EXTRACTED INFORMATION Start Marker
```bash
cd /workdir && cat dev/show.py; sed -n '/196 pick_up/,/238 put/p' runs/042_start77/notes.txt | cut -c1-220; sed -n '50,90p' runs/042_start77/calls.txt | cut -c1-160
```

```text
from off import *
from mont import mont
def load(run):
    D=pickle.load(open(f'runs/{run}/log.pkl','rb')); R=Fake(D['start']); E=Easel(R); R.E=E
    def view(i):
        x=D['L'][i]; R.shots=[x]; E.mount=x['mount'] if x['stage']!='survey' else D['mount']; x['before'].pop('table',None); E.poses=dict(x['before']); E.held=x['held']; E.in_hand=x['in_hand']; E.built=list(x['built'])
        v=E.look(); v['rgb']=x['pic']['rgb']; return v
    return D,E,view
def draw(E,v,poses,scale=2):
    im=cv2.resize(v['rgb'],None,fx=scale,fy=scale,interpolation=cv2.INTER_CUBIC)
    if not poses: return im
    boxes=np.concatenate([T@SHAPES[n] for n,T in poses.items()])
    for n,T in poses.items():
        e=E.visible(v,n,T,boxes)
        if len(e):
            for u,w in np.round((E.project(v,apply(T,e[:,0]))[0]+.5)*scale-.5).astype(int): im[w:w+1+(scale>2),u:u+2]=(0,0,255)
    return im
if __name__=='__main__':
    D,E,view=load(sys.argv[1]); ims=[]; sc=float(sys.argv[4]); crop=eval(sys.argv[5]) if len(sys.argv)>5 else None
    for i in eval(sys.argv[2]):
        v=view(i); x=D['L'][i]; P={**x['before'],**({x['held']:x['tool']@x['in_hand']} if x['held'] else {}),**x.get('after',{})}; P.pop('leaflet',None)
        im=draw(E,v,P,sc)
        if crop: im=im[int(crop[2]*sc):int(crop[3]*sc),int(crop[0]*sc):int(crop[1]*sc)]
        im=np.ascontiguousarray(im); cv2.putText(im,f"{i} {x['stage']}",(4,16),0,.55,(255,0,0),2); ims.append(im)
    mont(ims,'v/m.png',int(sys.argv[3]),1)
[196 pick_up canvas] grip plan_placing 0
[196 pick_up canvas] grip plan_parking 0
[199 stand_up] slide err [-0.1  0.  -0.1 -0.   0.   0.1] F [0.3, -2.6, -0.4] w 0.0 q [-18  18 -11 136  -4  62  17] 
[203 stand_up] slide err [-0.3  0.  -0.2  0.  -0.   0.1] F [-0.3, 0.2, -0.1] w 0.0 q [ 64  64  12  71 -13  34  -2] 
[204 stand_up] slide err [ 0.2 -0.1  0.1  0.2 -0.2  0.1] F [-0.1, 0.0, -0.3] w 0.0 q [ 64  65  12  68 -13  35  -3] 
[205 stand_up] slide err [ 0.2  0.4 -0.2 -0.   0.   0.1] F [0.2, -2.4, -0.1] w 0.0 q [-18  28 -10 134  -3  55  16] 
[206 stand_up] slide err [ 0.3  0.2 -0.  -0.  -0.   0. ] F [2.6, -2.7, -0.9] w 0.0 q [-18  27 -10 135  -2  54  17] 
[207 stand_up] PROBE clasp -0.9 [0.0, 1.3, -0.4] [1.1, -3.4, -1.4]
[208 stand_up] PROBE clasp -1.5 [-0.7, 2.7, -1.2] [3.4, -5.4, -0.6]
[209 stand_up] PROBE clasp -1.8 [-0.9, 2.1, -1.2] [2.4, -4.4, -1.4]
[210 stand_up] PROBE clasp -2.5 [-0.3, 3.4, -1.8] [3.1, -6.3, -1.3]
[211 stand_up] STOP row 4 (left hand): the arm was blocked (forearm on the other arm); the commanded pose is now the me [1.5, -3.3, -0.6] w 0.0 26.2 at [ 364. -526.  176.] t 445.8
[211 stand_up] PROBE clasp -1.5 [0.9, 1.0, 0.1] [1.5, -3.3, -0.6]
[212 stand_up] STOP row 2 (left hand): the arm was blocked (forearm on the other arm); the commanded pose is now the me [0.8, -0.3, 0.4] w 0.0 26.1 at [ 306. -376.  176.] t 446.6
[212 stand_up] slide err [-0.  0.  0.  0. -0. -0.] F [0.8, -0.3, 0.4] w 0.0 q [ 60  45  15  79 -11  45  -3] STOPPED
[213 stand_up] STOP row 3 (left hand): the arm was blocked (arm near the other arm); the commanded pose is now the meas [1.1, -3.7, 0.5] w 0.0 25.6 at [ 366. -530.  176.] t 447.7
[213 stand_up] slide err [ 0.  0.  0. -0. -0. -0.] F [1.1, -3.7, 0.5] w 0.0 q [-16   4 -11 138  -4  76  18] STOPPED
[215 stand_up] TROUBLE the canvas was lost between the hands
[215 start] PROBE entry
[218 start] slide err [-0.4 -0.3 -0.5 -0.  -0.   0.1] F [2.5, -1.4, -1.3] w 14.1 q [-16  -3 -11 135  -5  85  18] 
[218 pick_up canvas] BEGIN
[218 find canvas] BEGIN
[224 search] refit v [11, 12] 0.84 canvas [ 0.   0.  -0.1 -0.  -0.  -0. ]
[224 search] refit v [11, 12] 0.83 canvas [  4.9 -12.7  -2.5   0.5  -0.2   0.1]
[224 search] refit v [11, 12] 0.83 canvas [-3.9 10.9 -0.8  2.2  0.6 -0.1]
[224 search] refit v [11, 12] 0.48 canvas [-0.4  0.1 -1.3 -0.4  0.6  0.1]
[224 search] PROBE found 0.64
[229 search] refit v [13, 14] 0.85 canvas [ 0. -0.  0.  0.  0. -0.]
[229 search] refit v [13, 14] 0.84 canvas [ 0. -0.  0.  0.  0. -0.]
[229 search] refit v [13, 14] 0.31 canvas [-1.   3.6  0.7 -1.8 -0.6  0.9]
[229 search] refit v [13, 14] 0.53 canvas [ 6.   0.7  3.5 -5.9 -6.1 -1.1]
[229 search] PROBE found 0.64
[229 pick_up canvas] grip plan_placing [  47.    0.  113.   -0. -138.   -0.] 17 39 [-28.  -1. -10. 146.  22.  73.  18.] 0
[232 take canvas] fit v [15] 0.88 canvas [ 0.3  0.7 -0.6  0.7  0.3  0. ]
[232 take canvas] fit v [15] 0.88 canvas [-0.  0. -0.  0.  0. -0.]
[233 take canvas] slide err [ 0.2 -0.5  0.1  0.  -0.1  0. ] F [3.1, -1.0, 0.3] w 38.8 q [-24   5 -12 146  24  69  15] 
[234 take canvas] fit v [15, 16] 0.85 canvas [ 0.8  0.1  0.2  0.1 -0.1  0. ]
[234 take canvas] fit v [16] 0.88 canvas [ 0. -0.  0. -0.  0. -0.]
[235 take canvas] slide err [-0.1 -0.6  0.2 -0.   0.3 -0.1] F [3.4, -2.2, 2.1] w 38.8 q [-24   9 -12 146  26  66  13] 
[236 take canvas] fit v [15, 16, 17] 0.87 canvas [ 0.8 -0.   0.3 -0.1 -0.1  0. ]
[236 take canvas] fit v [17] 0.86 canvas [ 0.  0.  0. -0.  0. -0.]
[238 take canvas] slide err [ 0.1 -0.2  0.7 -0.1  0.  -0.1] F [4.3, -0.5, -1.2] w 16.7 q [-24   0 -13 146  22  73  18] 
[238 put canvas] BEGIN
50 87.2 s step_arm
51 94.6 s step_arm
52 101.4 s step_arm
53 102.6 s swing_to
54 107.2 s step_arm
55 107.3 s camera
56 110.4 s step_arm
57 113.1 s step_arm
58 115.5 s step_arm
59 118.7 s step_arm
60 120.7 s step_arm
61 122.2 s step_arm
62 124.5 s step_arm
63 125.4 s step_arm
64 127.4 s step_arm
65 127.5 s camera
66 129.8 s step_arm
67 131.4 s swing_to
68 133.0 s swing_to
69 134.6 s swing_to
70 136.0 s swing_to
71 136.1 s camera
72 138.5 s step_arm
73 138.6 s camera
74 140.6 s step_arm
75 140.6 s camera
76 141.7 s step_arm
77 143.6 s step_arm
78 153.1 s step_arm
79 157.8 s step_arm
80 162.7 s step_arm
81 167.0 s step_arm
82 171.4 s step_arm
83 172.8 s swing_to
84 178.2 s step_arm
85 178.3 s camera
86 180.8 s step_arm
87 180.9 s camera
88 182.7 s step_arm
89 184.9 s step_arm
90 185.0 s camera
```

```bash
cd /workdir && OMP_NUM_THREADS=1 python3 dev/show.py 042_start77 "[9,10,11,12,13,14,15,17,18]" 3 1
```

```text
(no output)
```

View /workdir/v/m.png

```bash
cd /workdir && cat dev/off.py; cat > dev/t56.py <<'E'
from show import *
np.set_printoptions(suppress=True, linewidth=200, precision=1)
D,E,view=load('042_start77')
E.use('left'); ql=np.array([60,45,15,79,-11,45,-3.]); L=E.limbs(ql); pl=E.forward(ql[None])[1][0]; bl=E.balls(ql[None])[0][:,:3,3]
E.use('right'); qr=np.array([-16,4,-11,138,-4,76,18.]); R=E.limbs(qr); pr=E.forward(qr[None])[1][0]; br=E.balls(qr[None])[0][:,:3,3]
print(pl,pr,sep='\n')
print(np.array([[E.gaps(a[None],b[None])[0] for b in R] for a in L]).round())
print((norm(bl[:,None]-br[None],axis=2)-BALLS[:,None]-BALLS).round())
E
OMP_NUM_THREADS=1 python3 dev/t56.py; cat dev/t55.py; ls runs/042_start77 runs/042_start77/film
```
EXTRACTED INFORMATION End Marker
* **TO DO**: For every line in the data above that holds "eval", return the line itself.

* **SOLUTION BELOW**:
    D,E,view=load(sys.argv[1]); ims=[]; sc=float(sys.argv[4]); crop=eval(sys.argv[5]) if len(sys.argv)>5 else None
    for i in eval(sys.argv[2]):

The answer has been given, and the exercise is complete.